What to ask before you approve a custom AI budget
If you are reviewing a proposal, ask these questions before signing anything.
- What is the expected five-year cost, not just the build price?
- What ongoing monthly costs are excluded from the proposal?
- How much internal team time will this require each quarter?
- What happens when the model provider changes pricing or deprecates an API?
- Who owns the prompts, workflows, code, and data mappings?
- What compliance work is assumed, and what is not included?
- What would make an off-the-shelf tool the better answer?
If a supplier cannot answer those clearly, you do not yet have a reliable cost estimate.
A good custom AI project can absolutely pay for itself. But only if the workflow matters enough, the cost is modelled honestly, and the business is willing to own the system after launch. If you want a soft benchmark, a custom AI project usually becomes sensible when the workflow is high volume, expensive to run manually, hard to solve with SaaS, and likely to stay important for several years.
If that is not true, buy a tool and move on. That is often the smarter decision.
If you want an honest view on whether custom AI is justified in your case, book a conversation with us. No pitch, no pressure. We will tell you if an off-the-shelf option is the better use of your budget.
Is This Right For You?
This article is right for you if you are deciding between buying an AI tool and commissioning something custom, especially if you run a UK SME and need a practical budget rather than a vague promise. It is also useful if an agency proposal looks affordable upfront and you want to know what appears later.

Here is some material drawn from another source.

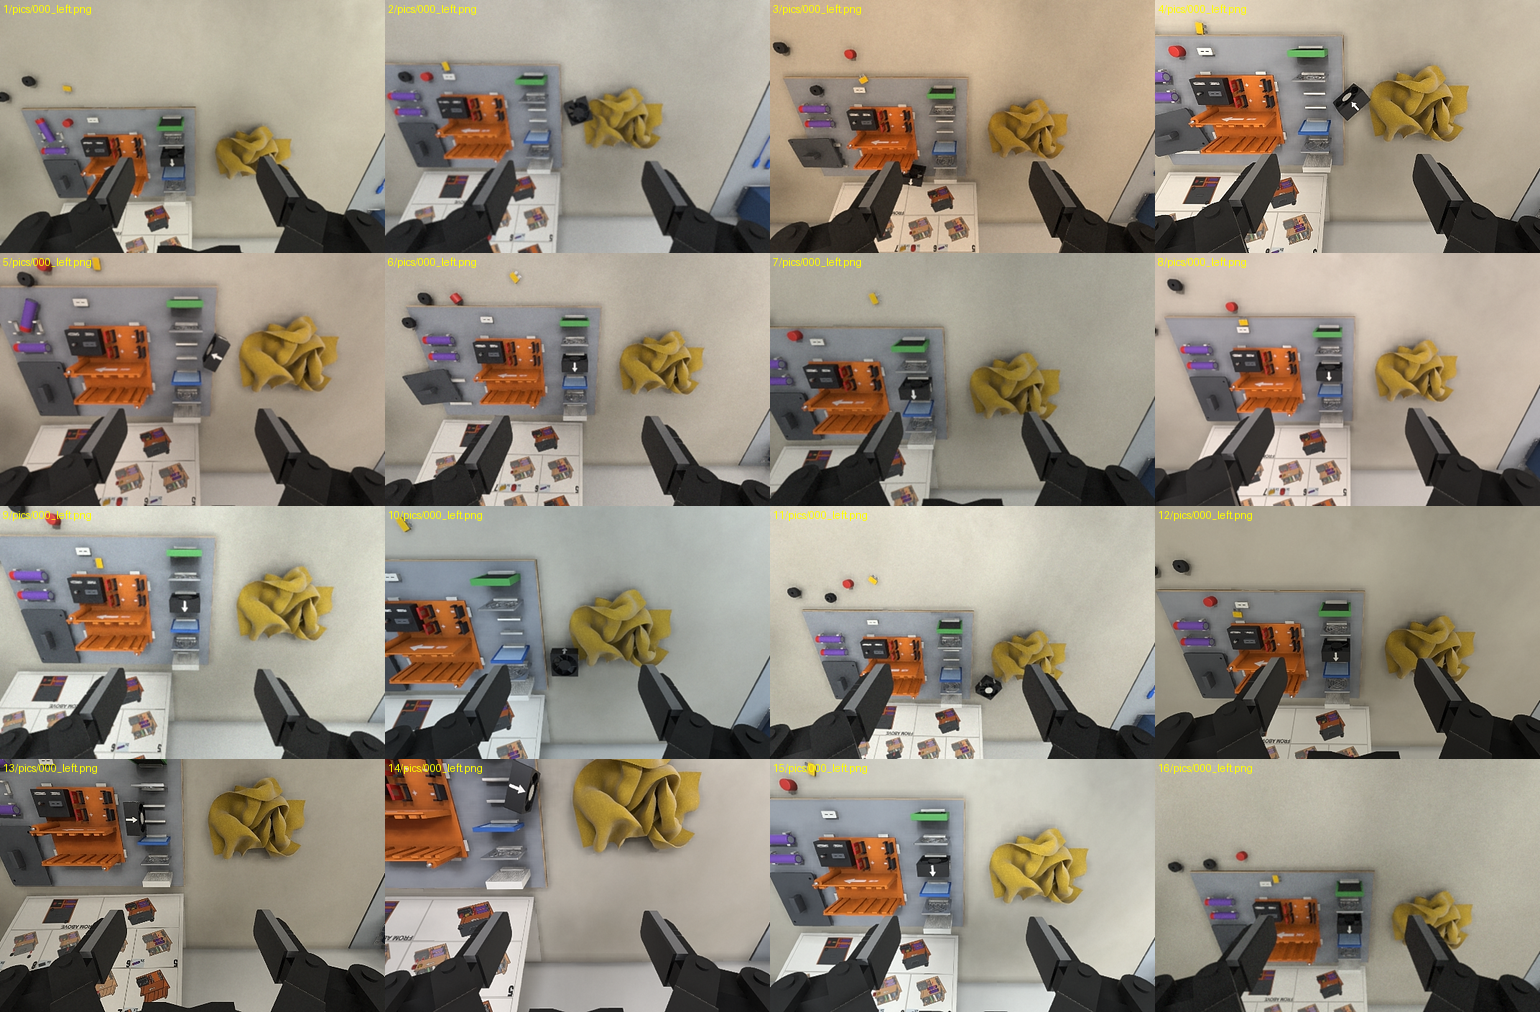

It is probably not for you if your need is still experimental, you have not proved the workflow matters commercially, or an off-the-shelf tool like Microsoft 365 Copilot, ChatGPT Business, or Claude Team would solve 80% of the problem with almost no implementation effort. In that case, custom is often the expensive wrong answer.
Frequently Asked Questions
How much more is five-year cost than the original AI build quote?
A sensible planning assumption is 2x to 5x the original build quote over five years. Smaller, low-usage tools sit nearer the lower end. Integrated, business-critical systems often land much higher.
What is the biggest hidden cost in a custom AI solution?
Usually internal labour and ongoing optimisation. Buyers focus on the project fee, but the real drag often comes from staff time, testing, process redesign, and continuous support.
Can a custom AI solution ever be cheaper than buying licences?
Yes, but usually only at scale or in a very specific workflow where licence costs would stack up across many users and a custom flow removes significant manual work. For most SMEs, bought tools are cheaper at the start.
Should I budget separately for compliance and security?
Yes. If the system touches personal data, customer records, contracts, HR information, or sensitive internal knowledge, governance should be treated as a separate cost line, not an afterthought.
How long should a custom AI solution last before it needs a refresh?
Most systems need meaningful adjustment within 12 to 24 months, and many need a deeper refresh inside five years because models, APIs, and business processes change quickly.
When is custom AI the wrong choice?
It is the wrong choice when the problem is common, the process is not strategically important, the team lacks time to own rollout, or a standard product can solve most of the problem quickly.
Is token usage the main driver of long-term cost?
Not usually. Token and hosting costs matter, but integration, support, governance, and internal ownership often outweigh pure model usage, especially for SMEs.